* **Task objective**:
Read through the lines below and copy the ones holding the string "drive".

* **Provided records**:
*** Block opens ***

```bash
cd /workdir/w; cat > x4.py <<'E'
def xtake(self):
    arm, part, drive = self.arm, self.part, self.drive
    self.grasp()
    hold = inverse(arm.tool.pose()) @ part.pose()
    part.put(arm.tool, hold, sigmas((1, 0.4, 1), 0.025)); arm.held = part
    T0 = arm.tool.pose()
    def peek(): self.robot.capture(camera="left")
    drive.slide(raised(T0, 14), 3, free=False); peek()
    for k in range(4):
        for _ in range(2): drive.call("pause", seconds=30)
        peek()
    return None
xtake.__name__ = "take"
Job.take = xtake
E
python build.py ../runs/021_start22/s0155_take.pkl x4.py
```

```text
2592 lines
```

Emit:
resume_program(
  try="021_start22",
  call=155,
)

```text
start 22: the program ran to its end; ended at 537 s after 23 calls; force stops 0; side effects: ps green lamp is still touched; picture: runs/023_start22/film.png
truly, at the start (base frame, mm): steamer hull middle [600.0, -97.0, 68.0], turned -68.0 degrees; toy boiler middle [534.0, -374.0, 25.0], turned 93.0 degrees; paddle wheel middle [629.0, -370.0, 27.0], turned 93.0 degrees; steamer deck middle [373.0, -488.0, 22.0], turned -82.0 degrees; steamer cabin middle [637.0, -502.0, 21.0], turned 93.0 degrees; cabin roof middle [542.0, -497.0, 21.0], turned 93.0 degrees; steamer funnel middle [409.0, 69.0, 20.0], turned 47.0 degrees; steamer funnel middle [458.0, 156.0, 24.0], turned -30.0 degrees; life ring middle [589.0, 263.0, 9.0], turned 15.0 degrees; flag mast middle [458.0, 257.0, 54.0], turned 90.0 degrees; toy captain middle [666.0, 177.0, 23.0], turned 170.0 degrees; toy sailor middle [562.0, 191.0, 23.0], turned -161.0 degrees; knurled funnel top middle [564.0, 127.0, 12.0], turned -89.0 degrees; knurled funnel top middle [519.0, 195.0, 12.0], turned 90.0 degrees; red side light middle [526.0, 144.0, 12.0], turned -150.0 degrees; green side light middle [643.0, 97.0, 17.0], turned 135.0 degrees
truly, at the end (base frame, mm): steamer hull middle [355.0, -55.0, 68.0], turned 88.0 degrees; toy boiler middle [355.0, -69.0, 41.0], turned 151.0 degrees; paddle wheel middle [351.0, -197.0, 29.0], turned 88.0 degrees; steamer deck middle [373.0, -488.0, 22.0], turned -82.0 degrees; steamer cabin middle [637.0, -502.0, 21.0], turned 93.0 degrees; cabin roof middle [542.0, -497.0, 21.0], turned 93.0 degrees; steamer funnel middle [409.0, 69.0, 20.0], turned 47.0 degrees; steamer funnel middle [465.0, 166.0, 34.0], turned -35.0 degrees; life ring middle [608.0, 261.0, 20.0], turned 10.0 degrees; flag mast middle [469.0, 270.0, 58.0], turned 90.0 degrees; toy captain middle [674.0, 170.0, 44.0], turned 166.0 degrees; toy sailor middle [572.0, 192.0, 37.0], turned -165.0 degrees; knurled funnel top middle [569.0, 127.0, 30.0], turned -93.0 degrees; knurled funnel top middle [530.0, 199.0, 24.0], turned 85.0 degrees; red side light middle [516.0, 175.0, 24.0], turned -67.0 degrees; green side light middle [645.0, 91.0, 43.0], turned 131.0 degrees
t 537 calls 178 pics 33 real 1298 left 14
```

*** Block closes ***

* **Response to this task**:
    arm, part, drive = self.arm, self.part, self.drive
    drive.slide(raised(T0, 14), 3, free=False); peek()
        for _ in range(2): drive.call("pause", seconds=30)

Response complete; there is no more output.